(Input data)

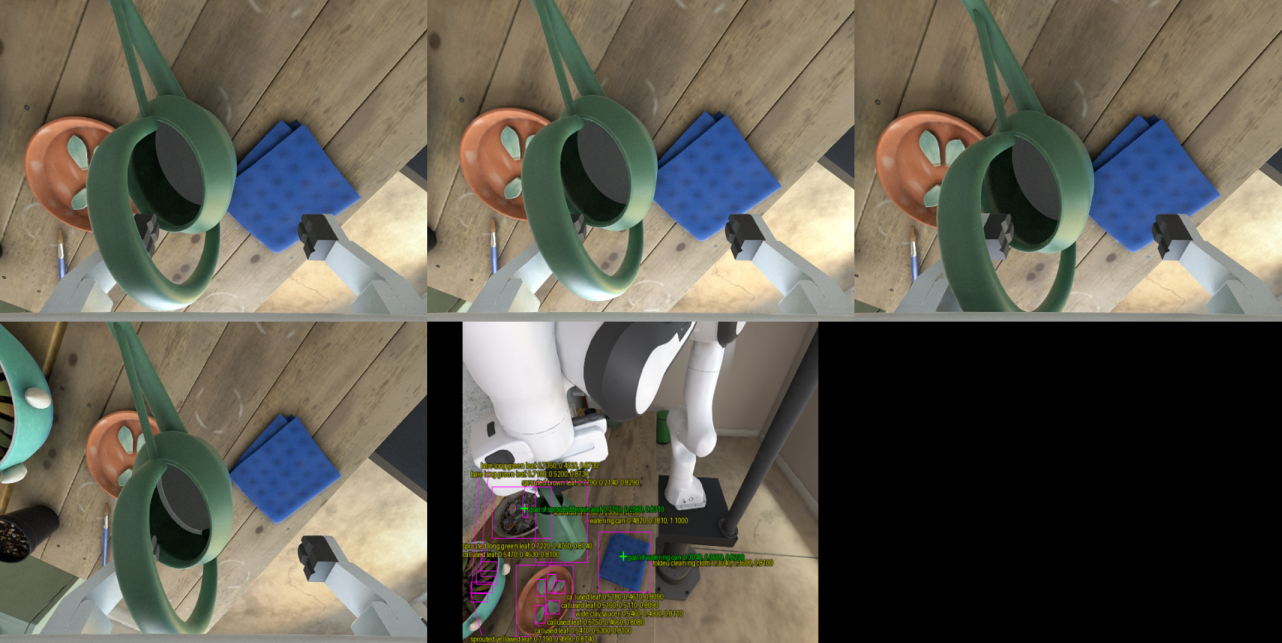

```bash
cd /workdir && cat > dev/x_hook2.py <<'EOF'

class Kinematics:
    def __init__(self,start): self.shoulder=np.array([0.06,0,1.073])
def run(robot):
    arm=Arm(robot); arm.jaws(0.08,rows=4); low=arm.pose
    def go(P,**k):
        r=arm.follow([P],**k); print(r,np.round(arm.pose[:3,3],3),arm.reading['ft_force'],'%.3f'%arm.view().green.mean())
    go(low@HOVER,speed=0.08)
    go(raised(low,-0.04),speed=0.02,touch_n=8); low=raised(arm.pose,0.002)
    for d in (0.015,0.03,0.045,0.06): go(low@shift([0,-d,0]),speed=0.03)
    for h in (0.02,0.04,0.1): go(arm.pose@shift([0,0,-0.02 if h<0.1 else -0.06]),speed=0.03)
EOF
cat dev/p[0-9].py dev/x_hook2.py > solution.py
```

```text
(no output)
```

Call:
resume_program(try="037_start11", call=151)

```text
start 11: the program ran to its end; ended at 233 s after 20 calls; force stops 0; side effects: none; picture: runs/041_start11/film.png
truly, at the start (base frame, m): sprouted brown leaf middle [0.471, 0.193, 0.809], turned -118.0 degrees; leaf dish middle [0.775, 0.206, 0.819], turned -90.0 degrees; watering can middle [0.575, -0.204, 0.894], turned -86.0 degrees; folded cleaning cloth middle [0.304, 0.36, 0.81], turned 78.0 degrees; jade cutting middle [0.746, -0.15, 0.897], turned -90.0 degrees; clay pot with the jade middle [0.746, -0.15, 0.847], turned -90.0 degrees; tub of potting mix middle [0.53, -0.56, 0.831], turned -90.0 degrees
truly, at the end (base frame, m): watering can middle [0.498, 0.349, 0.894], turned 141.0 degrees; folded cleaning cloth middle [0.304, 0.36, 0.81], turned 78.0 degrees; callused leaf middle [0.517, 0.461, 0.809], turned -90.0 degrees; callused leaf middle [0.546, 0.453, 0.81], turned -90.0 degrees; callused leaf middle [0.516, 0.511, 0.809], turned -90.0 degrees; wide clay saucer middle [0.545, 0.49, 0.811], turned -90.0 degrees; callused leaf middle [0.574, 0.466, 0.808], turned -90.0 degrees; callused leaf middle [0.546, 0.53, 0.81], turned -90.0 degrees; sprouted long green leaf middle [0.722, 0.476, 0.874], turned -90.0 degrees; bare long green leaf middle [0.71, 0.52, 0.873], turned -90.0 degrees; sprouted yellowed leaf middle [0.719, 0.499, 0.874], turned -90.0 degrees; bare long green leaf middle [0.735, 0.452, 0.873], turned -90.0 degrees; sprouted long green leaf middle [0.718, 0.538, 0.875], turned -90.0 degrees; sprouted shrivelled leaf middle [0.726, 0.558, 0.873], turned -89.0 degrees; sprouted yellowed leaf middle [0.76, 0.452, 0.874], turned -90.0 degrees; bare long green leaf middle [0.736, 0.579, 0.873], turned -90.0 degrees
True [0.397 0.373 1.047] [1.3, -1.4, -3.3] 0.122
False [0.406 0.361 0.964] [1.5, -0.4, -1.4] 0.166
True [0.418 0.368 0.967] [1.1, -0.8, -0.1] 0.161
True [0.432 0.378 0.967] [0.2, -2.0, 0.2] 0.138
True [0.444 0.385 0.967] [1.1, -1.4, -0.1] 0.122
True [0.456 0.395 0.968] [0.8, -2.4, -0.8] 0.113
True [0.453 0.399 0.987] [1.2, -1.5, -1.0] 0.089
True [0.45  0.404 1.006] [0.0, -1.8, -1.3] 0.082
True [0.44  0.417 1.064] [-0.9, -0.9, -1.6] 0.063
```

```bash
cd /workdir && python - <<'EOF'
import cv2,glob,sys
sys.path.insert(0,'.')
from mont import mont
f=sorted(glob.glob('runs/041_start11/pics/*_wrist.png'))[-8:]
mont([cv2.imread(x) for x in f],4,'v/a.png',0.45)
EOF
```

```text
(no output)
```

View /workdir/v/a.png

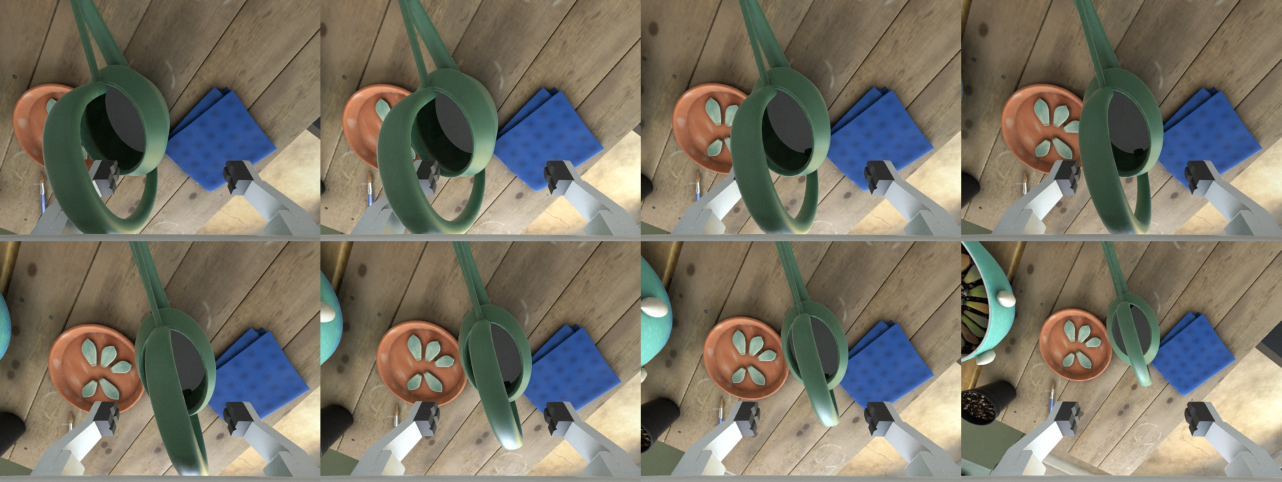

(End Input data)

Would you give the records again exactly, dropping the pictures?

```bash
cd /workdir && cat > dev/x_hook2.py <<'EOF'

class Kinematics:
    def __init__(self,start): self.shoulder=np.array([0.06,0,1.073])
def run(robot):
    arm=Arm(robot); arm.jaws(0.08,rows=4); low=arm.pose
    def go(P,**k):
        r=arm.follow([P],**k); print(r,np.round(arm.pose[:3,3],3),arm.reading['ft_force'],'%.3f'%arm.view().green.mean())
    go(low@HOVER,speed=0.08)
    go(raised(low,-0.04),speed=0.02,touch_n=8); low=raised(arm.pose,0.002)
    for d in (0.015,0.03,0.045,0.06): go(low@shift([0,-d,0]),speed=0.03)
    for h in (0.02,0.04,0.1): go(arm.pose@shift([0,0,-0.02 if h<0.1 else -0.06]),speed=0.03)
EOF
cat dev/p[0-9].py dev/x_hook2.py > solution.py
```

```text
(no output)
```

Call:
resume_program(try="037_start11", call=151)

```text
start 11: the program ran to its end; ended at 233 s after 20 calls; force stops 0; side effects: none; picture: runs/041_start11/film.png
truly, at the start (base frame, m): sprouted brown leaf middle [0.471, 0.193, 0.809], turned -118.0 degrees; leaf dish middle [0.775, 0.206, 0.819], turned -90.0 degrees; watering can middle [0.575, -0.204, 0.894], turned -86.0 degrees; folded cleaning cloth middle [0.304, 0.36, 0.81], turned 78.0 degrees; jade cutting middle [0.746, -0.15, 0.897], turned -90.0 degrees; clay pot with the jade middle [0.746, -0.15, 0.847], turned -90.0 degrees; tub of potting mix middle [0.53, -0.56, 0.831], turned -90.0 degrees
truly, at the end (base frame, m): watering can middle [0.498, 0.349, 0.894], turned 141.0 degrees; folded cleaning cloth middle [0.304, 0.36, 0.81], turned 78.0 degrees; callused leaf middle [0.517, 0.461, 0.809], turned -90.0 degrees; callused leaf middle [0.546, 0.453, 0.81], turned -90.0 degrees; callused leaf middle [0.516, 0.511, 0.809], turned -90.0 degrees; wide clay saucer middle [0.545, 0.49, 0.811], turned -90.0 degrees; callused leaf middle [0.574, 0.466, 0.808], turned -90.0 degrees; callused leaf middle [0.546, 0.53, 0.81], turned -90.0 degrees; sprouted long green leaf middle [0.722, 0.476, 0.874], turned -90.0 degrees; bare long green leaf middle [0.71, 0.52, 0.873], turned -90.0 degrees; sprouted yellowed leaf middle [0.719, 0.499, 0.874], turned -90.0 degrees; bare long green leaf middle [0.735, 0.452, 0.873], turned -90.0 degrees; sprouted long green leaf middle [0.718, 0.538, 0.875], turned -90.0 degrees; sprouted shrivelled leaf middle [0.726, 0.558, 0.873], turned -89.0 degrees; sprouted yellowed leaf middle [0.76, 0.452, 0.874], turned -90.0 degrees; bare long green leaf middle [0.736, 0.579, 0.873], turned -90.0 degrees
True [0.397 0.373 1.047] [1.3, -1.4, -3.3] 0.122
False [0.406 0.361 0.964] [1.5, -0.4, -1.4] 0.166
True [0.418 0.368 0.967] [1.1, -0.8, -0.1] 0.161
True [0.432 0.378 0.967] [0.2, -2.0, 0.2] 0.138
True [0.444 0.385 0.967] [1.1, -1.4, -0.1] 0.122
True [0.456 0.395 0.968] [0.8, -2.4, -0.8] 0.113
True [0.453 0.399 0.987] [1.2, -1.5, -1.0] 0.089
True [0.45  0.404 1.006] [0.0, -1.8, -1.3] 0.082
True [0.44  0.417 1.064] [-0.9, -0.9, -1.6] 0.063
```

```bash
cd /workdir && python - <<'EOF'
import cv2,glob,sys
sys.path.insert(0,'.')
from mont import mont
f=sorted(glob.glob('runs/041_start11/pics/*_wrist.png'))[-8:]
mont([cv2.imread(x) for x in f],4,'v/a.png',0.45)
EOF
```

```text
(no output)
```

View /workdir/v/a.png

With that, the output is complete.